There were several reasons for this friendship, and chief among them was Scherrer’s boundless enthusiasm for the United States. Scherrer had returned from his first visit there, in the late 1920s, brimming with praise for everything American, from the physics to the theater to the chewing gum. After that, he began encouraging former students to go to the U.S. “Everything from America is good” was Scherrer’s assistant Georg B
usch’s dry assessment of his boss. Scherrer’s daughter, Ines Jucker, agrees. “That Moe Berg was an American and was a way for [my father] to help America was what interested him about Berg,” she says. “He was interested in the progress of physics.”
If affection for America prompted Scherrer to supply information to the U.S., it was Moe Berg who put him at ease while doing so. Scherrer had been assisting Allen Dulles and Frederick Reed Loufbourow before meeting Berg, but Scherrer was not always comfortable with them. He and Berg were more compatible. Scherrer was not Jewish, but he was more than tolerant of Jews. There were several German Jewish refugees working illegally in the ETH physics department, and Scherrer protected them from the Swiss police and from pro-Nazi colleagues. Personally, Berg and Scherrer shared the near-contradictory qualities of being both secretive and ebullient. “When my father and Berg were together, they were always alike, they were fun,” says Ines Jucker. “Both liked bicycling, swimming, and a good late dinner.
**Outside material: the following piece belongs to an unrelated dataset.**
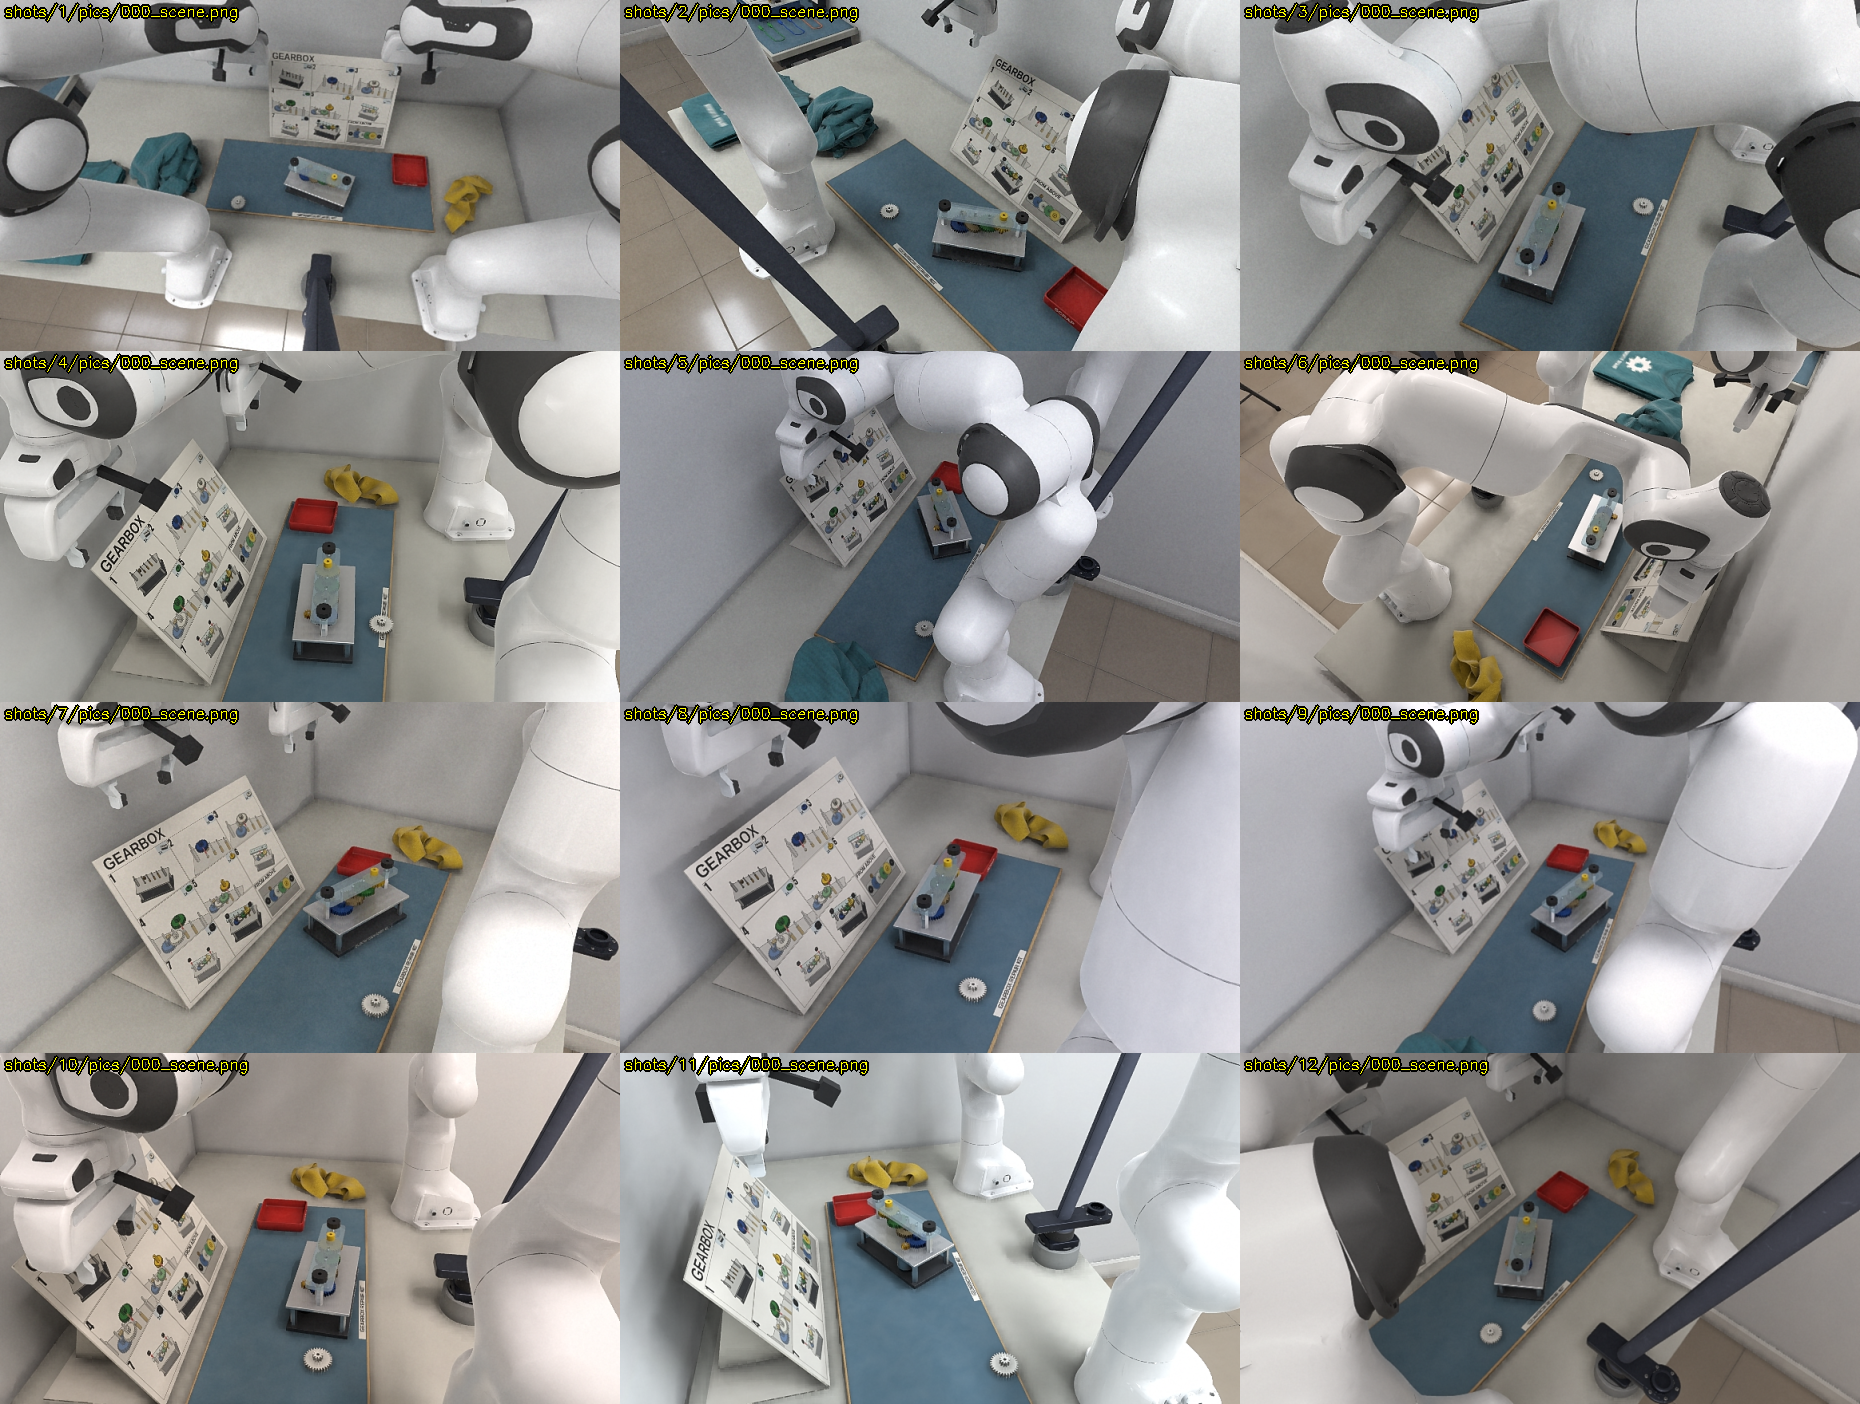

Berg would always say, ‘We will have good food!’ ” And they were simpatico in at least one more respect. Both were fiends for newspapers, happily beginning their day with as many as could be supplied.
Berg took a room in a hotel not far from Scherrer’s house, and apparently came to know him during frequent meetings at three places in Zurich: Scherrer’s home, his office at the ETH, and the Kronenhalle, Scherrer’s favorite Zurich restaurant. Hulda Zunnsteg operated the Kronenhalle for sixty-four years, during which it became, in equal parts, literary café, art gallery, and purveyor of exquisite European cooking. Zunnsteg had a fondness—and an eye—for good painters, and they liked her, too. Among the regulars who ate the Kronenhalle’s rich chocolate mousse and supplied the no-less-renowned wall decorations were Marc Chagall, Joan Miró, Georges Braque, and Henri Matisse. In the bar are two Picasso paintings and a series of lamps designed by Giacometti. Between 1915 and 1919, a table was reserved for a visiting writer from Ireland, and every day James Joyce would come in, sit down, and scribble away at Ulysses. Between 1912 and 1916, Albert Einstein held colloquiums with his students in the billiard room upstairs. Berg’s pocket full of OSS-issue Swiss francs made it easy to repair there often.